Before we get into a deep dive into the changing position of the orthodontist, it’s probably a good idea to refresh our memory on who they are. This will be for the good of all of us who are first meeting them. Orthodontists, as it turns out, are dental surgeons who deal with tooth alignment problems. It’s worth remembering at this stage that teeth, like all other parts of the body, are attached to other parts of the body, specifically the jaws and the maxilla bones. Now, how the teeth protrude from these other supporting sections has a lot to do with how well they’re aligned. View Meschke Orthodontics – Wichita.

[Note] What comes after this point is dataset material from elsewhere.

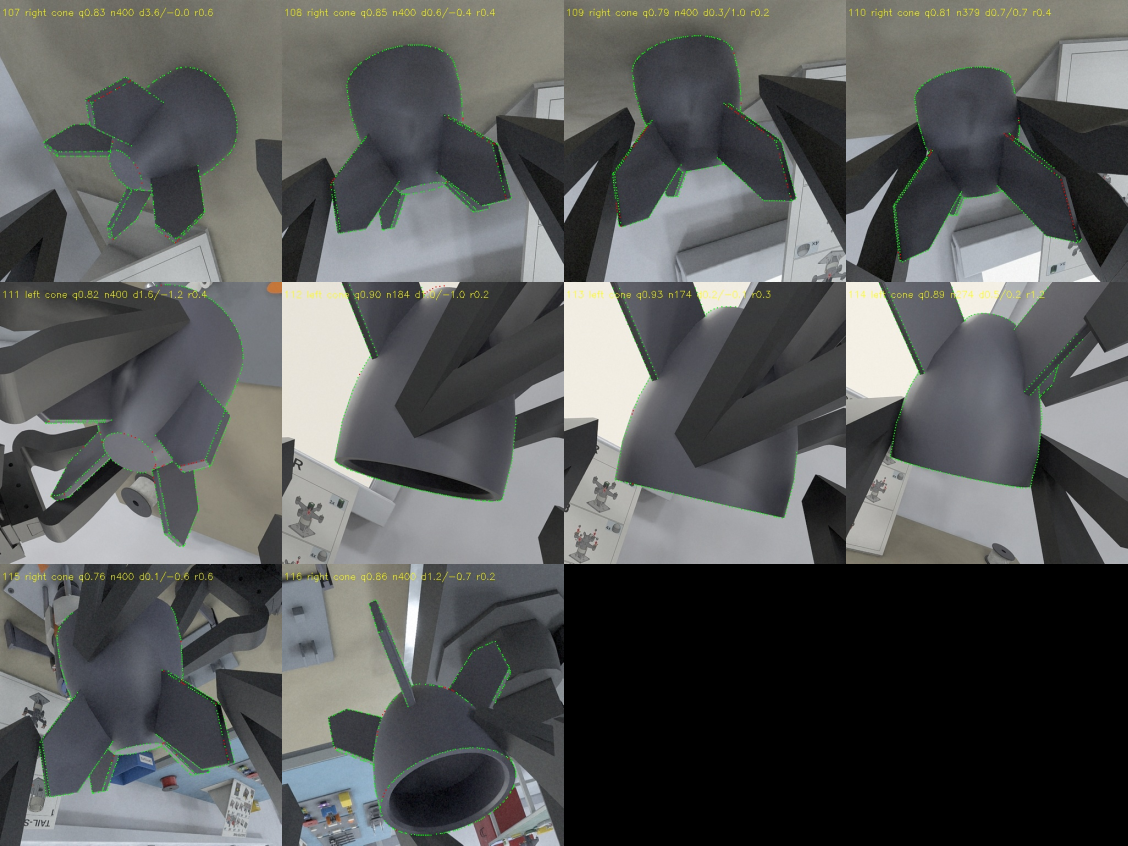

To be honest, only a few people have what can be described as perfect tooth alignment; that is, if we can agree on what we mean by “perfect.” This is normal; after all, only a few of us have perfect postures or complexions. We don’t mind flaws as long as they’re within a reasonable range. However, if they are outside of that range (or if we persuade ourselves that they are, even if they aren’t), we will become distressed and seek ways to fix them. This is where orthodontists come in: as the professionals to see whether you believe your teeth are seriously misaligned and need to be corrected.
Before we go any further, it’s worth remembering that in some situations, the imperfection of teeth alignment can be so serious that it creates functional problems in the lives of those who are affected (that is, beyond the aesthetic concerns). This is similar to when the misalignment of teeth is severe enough to make chewing food difficult or speech difficult. Orthodontists were traditionally called in at this stage to correct serious teeth alignment issues that were literally interfering with the lives of the people with whom they were present. The average orthodontist (of which there were few in those days) would spend his or her days jumping between hospitals, treating patients with serious misalignment issues, usually children. That was how the orthodontists spent the majority of their time.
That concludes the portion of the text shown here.